1. A method for configuring an engine comprising the steps of:
configuring a fuel injection pump to inject a fuel at a first range of crack angle degree of a cylinder, wherein said first range of crack angle degree is determined based on a power rating of a generator and a load acting on said engine; configuring a characteristics of a Valve Covered Orifice (VCO) nozzle assembly based on said power rating of said generator and a piston bowl geometry of said engine, to inject said fuel into a combustion chamber, wherein said characteristics comprises a through flow, a number of holes and a spray cone angle; and configuring an exhaust cam lobe and an intake cam lobe to increase a duration of overlapping of a inlet valve and an outlet valve provided in a camshaft of said engine.

2. The method as claimed in claim 1, wherein said first range of crack angle degree comprises (i) 25.5° to 27.5 ° when said load is 100 percent, (ii) 23° to 24 ° when said load is 75 percent, (iii) 18° to 22 ° when said load is 50 percent, (iii) 14° to 16.5 ° when said load is 25 percent and (iv) 12° to 16 ° when said load is 10 percent.

3. The method as claimed in claim 1, wherein said through flow is configured to 1800 cc/min and said number of holes is configured to 7.

4. The method as claimed in claim 1, wherein said through flow is configured to 1400 cc/min and said number of holes is configured to 7 when said generator rating is 62.5 kVA.

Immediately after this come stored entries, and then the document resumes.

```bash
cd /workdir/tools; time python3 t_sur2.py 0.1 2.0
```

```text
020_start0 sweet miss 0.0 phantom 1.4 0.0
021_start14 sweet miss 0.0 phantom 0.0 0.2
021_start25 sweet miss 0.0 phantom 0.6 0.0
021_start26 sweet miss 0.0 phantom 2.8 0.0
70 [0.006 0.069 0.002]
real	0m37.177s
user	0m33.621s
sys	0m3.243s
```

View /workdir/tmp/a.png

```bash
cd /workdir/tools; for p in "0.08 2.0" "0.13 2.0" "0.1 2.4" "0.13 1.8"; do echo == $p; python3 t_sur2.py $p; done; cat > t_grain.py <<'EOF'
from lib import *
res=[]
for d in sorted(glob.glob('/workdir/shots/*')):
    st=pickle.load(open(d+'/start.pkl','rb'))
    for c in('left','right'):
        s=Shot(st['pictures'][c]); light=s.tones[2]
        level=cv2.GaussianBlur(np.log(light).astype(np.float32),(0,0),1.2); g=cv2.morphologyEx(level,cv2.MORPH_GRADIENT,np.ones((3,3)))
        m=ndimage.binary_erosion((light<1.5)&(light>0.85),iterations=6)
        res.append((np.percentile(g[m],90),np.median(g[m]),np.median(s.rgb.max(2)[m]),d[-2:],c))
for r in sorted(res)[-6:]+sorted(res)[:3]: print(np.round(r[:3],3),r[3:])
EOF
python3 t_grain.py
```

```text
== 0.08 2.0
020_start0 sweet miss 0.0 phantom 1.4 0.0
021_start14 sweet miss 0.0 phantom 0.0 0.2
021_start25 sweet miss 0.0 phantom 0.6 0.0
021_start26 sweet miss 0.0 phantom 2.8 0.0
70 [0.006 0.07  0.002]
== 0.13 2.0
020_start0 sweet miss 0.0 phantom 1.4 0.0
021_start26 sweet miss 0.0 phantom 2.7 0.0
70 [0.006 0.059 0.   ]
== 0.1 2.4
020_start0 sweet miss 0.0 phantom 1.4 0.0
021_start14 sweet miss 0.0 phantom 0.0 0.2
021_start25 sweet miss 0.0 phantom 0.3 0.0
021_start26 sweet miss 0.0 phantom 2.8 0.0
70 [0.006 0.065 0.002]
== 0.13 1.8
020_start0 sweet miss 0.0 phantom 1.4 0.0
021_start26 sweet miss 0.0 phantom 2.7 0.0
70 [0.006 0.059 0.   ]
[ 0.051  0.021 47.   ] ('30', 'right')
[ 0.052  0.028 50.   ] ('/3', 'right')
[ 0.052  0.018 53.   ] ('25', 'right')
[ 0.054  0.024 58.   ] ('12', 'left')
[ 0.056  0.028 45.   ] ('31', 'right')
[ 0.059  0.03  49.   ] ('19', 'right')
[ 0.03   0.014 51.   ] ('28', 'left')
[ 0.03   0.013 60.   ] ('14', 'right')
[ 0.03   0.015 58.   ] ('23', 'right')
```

5. The method as claimed in claim 1, wherein said outlet valve of said combustion chamber configured to direct exhaust gas to said inlet valve during said overlapping.

6. The method as claimed in claim 1, wherein said spray cone angle is configured to 146 degree to spray said fuel completely within said combustion chamber.

7. The method as claimed in claim 1, wherein said engine reduces the NOx and particulate matter emissions.

8. The method as claimed in claim 7, wherein said engine emission comprises Oxides of Nitrogen and Hydrocarbon in the range of 0-4.7 g/kW-hr, a carbon mono oxide in the range of 3.5 g/kW-hr and particulate matter in the range of 0-0.3 g/kW-hr.

9. An engine comprising: an fuel injection pump which is configured to inject a fuel with respect to first range of crank angle degrees, wherein said first range of crank angle degrees is determined based on a power rating of a generator and a load acting on said engine; a Valve Covered Orifice (VCO) nozzle assembly configured to inject said fuel into a combustion chamber; and a camshaft comprising an intake cam lobe and an exhaust cam lobe which are configured to increase a duration of overlapping of an intake valve and an exhaust valve of said combustion chamber to allow said exhaust gas to said combustion chamber through said outlet port.